Wendy Rhoades (Maggie Siff) coaches hedge fund manager Bobby Axelrod (Damian Lewis) in the show “Billions.”
3. Your personal and professional life aren’t as separate as you think.
Shull asks her clients about their personal lives in their first session. She’s found that every recurring mistake tied to an insecurity has roots in a person’s biography outside of their professional lives. “Someone’s actual background matters more than anything,” she said.
This is due to what she calls fractal emotions, where patterns develop throughout someone’s life in different manifestations, the same way a fractal is a whole composed of pieces that have the same characteristics as the whole.
Examples: She had a client who had a crisis of confidence in his abilities that mirrored the one he had when he realised he had to give up his sporting career at some point in college; a client who was over-trading would seek out experiences that gave him a feeling of power, the same reason he played rugby; another client who had developed a fight or flight reaction to unexpected movements in the market displayed this in other aspects of his life, built on a childhood where his missionary parents uprooted the family repeatedly.

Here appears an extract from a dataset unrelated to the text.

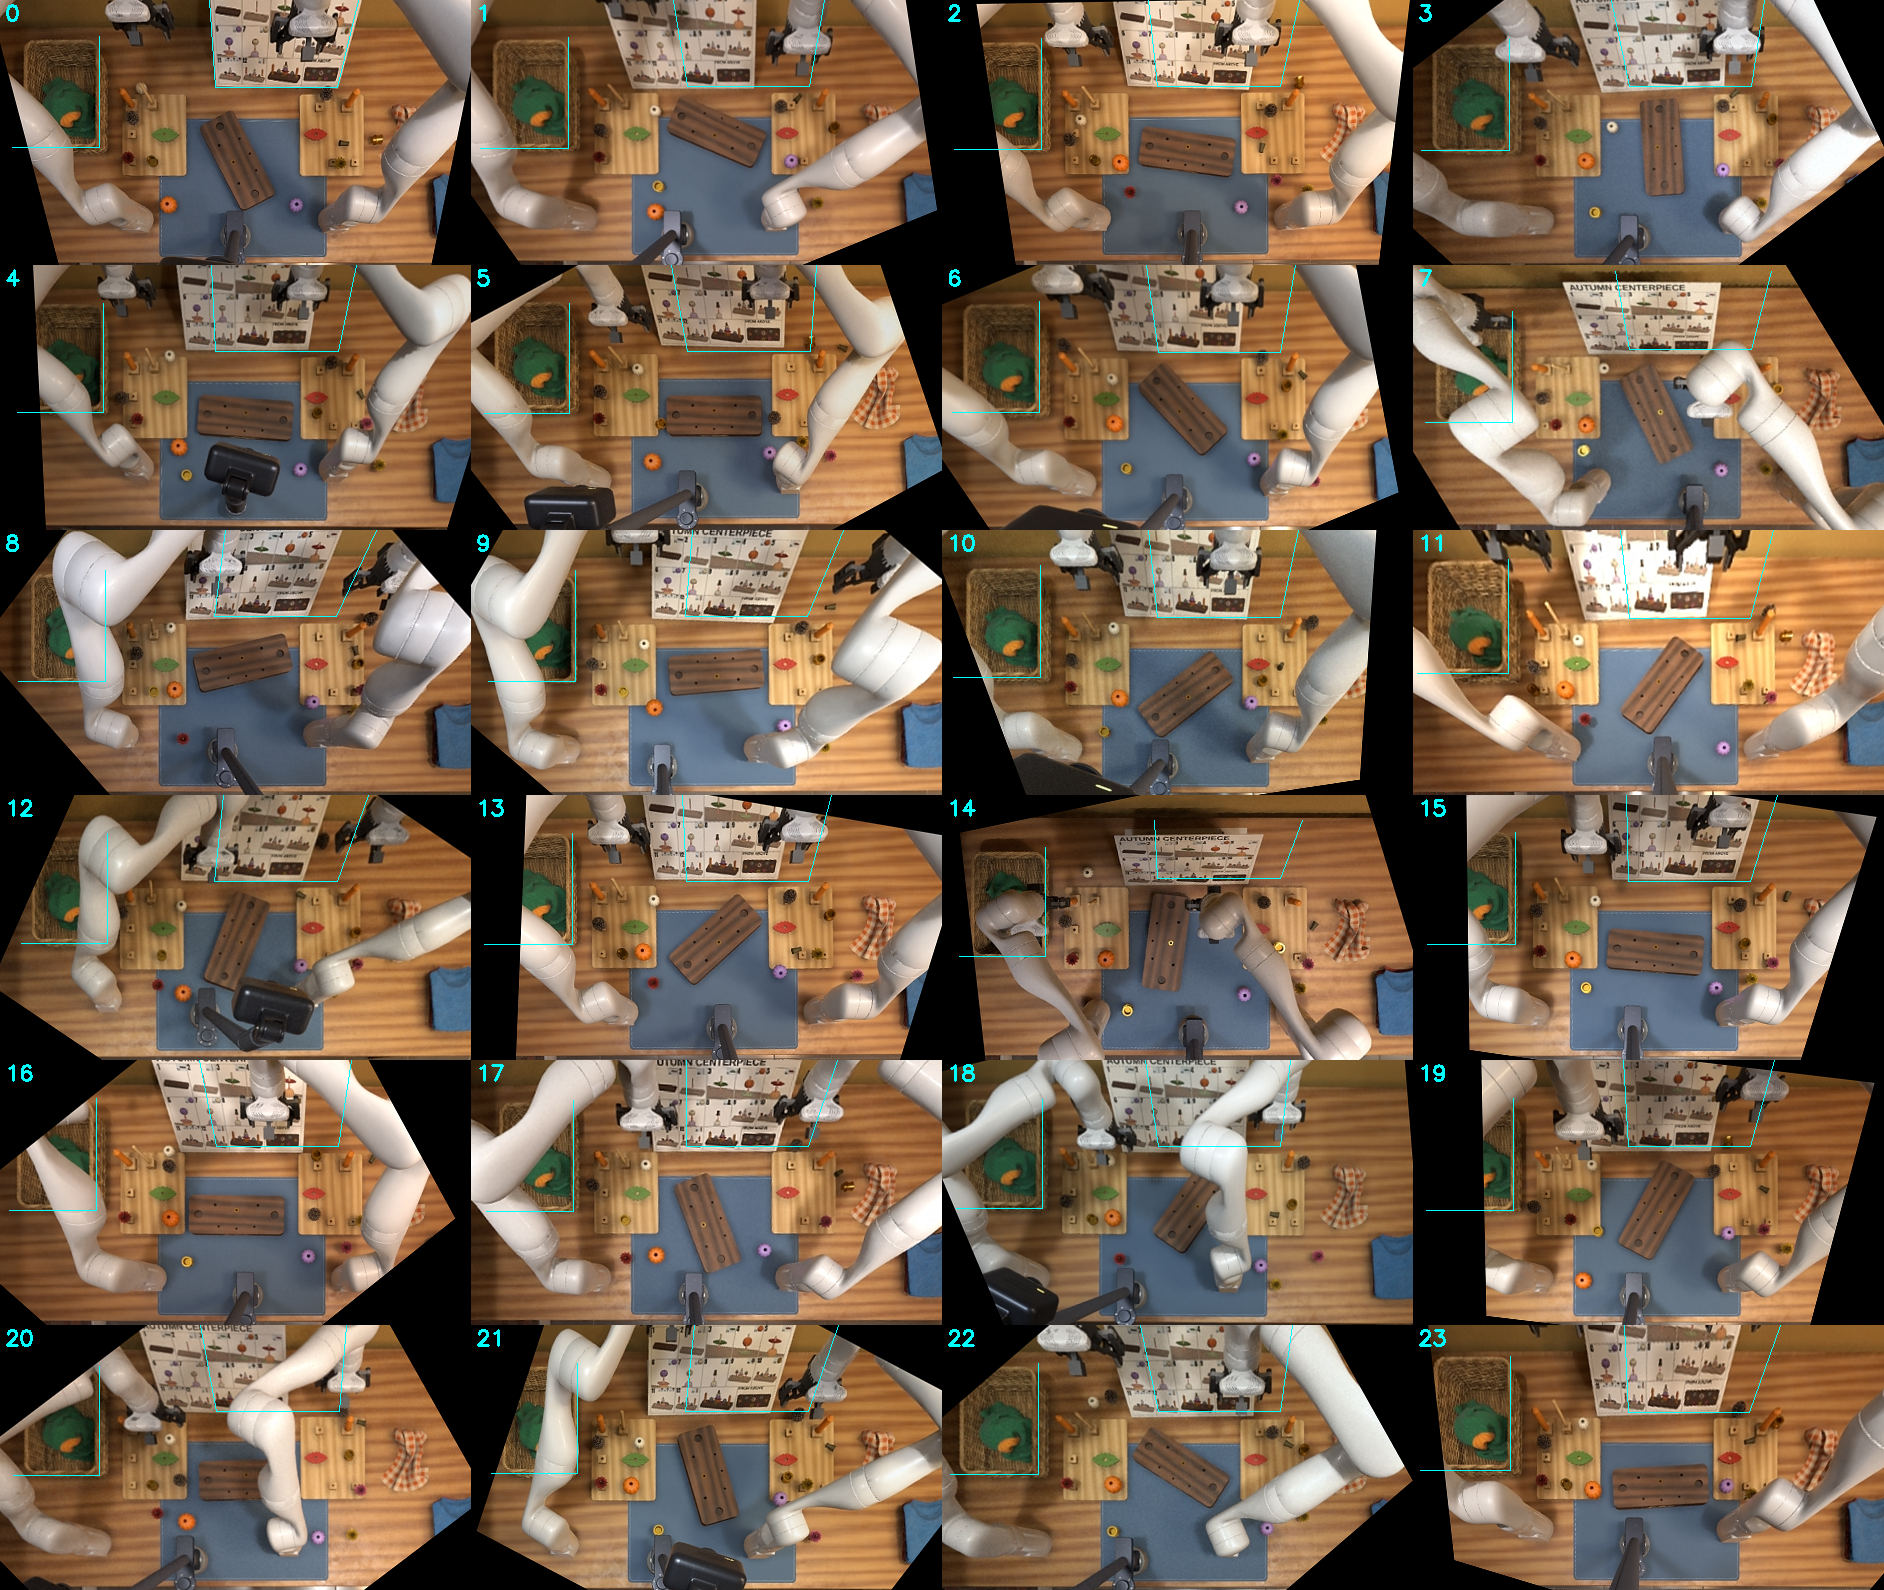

4. And ignoring your emotions won’t get you anywhere.
Once these feelings are identified, Shull has her clients dive as deeply as possible into them, since she’s found that ignoring or trying to negate these feelings are what cause her clients to continue repeating mistakes.
“These emotions always exist in an iceberg, so you have the stuff you know you feel on the top, about the here and now,” she said. “If you’ve just had a disaster, we’re just going to have the feelings about the disaster. We’re going to be upset and I’m going to help you be upset, which means you’re going to be mad at yourself, you’re going to be mad at the markets, you’re going to be mad with your risk manager, you’re going to feel stupid. I’m going to help you feel all those sh—y things, frankly, that you don’t want to feel. Why? Because you basically have to go through a grieving process.”
The idea is to get her clients feeling these debilitating emotions in the room with her so that they confront them when they’re at their office. When clients can stop hiding from the emotions tied to their weaknesses, they can embrace them and pull the power from them.
5. In fact, choosing the emotions you want will make all the difference.
Then it’s time to replace bad behaviour.
“Everyone else tries to fight behaviour with thoughts,” Shull said, referring to traditional ways of working through a down period. “What works better is to create behaviour through expected feelings.”
She has her clients decide how they want to feel in a given week. She said that actions follow, and stick when the negative emotions clients worked through have been stripped of their control.
“If you consciously exchange future feelings for each other, your chances of doing what you want to do, and having discipline, go wildly up,” she said.
“If you work on the level of feelings, the thoughts take care of themselves.”